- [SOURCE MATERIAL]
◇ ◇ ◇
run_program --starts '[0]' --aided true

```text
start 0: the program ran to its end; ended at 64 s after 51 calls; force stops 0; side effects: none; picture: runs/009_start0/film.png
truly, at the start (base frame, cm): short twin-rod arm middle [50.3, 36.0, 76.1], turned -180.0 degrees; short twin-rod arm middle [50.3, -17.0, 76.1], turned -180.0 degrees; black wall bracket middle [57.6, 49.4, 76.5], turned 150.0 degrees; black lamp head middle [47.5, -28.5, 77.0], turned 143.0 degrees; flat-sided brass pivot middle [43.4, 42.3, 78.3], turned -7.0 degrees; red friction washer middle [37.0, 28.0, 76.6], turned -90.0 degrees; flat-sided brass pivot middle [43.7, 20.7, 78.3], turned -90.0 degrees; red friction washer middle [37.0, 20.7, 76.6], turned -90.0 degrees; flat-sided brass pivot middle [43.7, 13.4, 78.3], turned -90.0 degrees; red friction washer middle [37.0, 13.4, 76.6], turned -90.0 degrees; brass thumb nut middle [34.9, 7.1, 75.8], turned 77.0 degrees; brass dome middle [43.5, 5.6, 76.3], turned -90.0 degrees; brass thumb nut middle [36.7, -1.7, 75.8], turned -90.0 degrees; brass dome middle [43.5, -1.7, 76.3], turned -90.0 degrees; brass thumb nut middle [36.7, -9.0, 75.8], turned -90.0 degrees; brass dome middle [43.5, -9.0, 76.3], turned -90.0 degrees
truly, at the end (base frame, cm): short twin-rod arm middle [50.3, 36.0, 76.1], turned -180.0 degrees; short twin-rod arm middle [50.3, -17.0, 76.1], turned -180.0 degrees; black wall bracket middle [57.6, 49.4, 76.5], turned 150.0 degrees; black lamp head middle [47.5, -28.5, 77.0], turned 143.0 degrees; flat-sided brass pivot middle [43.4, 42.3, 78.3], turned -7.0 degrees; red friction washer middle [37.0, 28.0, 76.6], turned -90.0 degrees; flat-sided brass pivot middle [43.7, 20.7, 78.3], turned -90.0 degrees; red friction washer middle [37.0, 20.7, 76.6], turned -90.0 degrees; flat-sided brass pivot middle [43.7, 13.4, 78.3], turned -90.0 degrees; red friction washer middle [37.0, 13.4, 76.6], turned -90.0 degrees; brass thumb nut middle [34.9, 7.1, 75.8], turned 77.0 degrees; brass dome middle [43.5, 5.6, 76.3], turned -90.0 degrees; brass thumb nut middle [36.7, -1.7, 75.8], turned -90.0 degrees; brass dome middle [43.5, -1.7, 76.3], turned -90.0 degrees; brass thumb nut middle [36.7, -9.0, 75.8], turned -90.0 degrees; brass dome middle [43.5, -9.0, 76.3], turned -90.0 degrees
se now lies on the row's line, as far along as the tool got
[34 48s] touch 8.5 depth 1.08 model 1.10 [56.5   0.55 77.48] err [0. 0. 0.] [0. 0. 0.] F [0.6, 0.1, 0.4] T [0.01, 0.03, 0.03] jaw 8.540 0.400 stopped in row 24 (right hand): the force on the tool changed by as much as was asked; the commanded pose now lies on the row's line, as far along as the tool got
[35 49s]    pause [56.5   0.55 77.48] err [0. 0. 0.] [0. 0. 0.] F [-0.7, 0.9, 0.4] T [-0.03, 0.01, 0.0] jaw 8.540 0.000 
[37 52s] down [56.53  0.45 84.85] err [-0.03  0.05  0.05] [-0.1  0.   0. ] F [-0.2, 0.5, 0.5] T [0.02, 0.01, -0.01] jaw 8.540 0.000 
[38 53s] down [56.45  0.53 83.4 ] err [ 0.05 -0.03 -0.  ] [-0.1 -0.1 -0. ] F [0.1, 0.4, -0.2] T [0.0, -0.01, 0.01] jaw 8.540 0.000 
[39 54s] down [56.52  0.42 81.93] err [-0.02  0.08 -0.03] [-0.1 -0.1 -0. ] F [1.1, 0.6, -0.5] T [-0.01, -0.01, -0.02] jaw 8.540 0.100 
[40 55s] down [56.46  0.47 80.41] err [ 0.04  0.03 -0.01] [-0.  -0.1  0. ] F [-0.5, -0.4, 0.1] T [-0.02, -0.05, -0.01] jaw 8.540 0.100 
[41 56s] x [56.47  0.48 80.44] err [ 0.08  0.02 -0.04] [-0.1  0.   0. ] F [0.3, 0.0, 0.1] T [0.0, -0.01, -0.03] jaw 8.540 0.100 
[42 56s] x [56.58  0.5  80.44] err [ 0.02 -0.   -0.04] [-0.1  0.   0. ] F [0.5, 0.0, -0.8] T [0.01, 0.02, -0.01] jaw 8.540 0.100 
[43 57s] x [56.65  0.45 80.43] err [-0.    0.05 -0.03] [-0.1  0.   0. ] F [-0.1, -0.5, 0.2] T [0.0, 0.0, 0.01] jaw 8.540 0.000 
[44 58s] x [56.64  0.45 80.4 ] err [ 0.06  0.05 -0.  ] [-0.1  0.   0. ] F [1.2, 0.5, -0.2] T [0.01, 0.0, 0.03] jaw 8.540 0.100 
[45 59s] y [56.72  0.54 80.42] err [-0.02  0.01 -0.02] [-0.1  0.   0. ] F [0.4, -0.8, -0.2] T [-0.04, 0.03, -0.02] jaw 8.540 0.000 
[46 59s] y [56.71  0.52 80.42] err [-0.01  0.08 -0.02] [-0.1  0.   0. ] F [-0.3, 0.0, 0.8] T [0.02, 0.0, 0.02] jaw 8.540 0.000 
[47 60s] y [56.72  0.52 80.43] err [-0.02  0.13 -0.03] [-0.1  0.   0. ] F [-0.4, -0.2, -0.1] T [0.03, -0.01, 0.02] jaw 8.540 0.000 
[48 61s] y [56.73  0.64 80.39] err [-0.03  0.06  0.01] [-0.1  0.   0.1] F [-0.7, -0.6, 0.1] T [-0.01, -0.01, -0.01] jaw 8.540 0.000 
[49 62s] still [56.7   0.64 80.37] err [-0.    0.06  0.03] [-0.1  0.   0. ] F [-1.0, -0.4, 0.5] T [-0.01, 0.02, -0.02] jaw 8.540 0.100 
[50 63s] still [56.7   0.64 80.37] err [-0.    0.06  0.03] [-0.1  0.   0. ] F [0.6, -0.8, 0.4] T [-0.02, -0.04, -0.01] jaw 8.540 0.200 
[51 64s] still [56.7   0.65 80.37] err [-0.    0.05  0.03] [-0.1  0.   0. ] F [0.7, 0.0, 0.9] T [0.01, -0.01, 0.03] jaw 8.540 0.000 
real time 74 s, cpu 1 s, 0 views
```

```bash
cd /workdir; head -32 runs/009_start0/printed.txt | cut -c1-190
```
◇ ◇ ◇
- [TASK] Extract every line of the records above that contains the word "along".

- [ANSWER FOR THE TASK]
se now lies on the row's line, as far along as the tool got
[34 48s] touch 8.5 depth 1.08 model 1.10 [56.5   0.55 77.48] err [0. 0. 0.] [0. 0. 0.] F [0.6, 0.1, 0.4] T [0.01, 0.03, 0.03] jaw 8.540 0.400 stopped in row 24 (right hand): the force on the tool changed by as much as was asked; the commanded pose now lies on the row's line, as far along as the tool got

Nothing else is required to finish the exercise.